What is a clipboard manager and why do I need one?

A clipboard manager saves everything you copy (text, images, links, files) and lets you access your clipboard history anytime. Without one, copying something new erases whatever you copied before. If you regularly copy-paste between apps or documents, a clipboard manager can save you 15-30 minutes per day by eliminating repeated copying.

Does Windows have a built-in clipboard manager?

Yes. Since Windows 10 (October 2018 update), pressing Win+V opens the built-in clipboard history. It stores up to 25 items and supports text, HTML, and images under 4 MB. It also syncs across devices via your Microsoft account. However, it lacks advanced features like search, pinned snippets, and custom organization that dedicated tools offer.

Are clipboard managers safe to use with passwords?
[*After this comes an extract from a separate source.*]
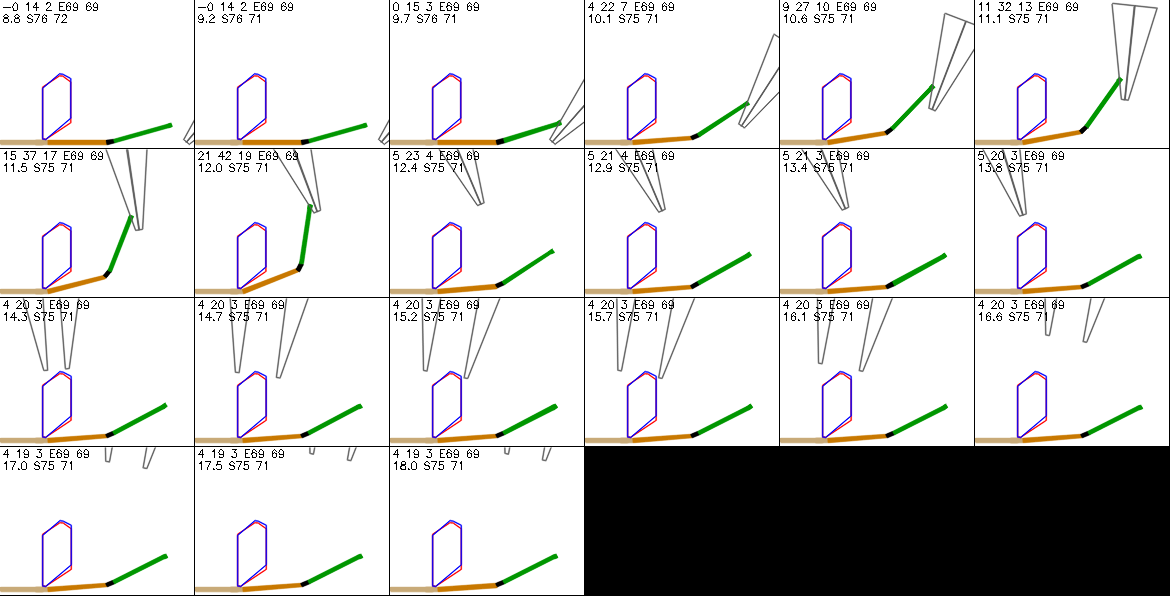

Most reputable clipboard managers include options to exclude password manager entries or auto-clear sensitive data after a set time. Tools like Maccy and CopyQ let you set rules to ignore specific apps. That said, avoid storing passwords directly in clipboard history – use a proper password manager like Bitwarden or 1Password that clears clipboard entries after 30 seconds.

Can clipboard managers sync between Windows and Mac?

Cross-platform clipboard sync is limited. Paste (Mac/iOS) syncs via iCloud but only within Apple devices. CopyQ works on Windows, Mac, and Linux but doesn’t have built-in cloud sync. For true cross-platform syncing, you’d need a tool like ClipboardFusion (paid) or use a workaround with cloud storage. Most free options focus on single-platform clipboard history.

How many clipboard items should a good clipboard manager store?

For most users, 500-1000 items is plenty. Power users who work with code snippets or research materials might want unlimited history. CopyQ and Ditto both support unlimited storage. The Windows built-in clipboard maxes out at 25 items, which is the main reason people switch to a dedicated tool.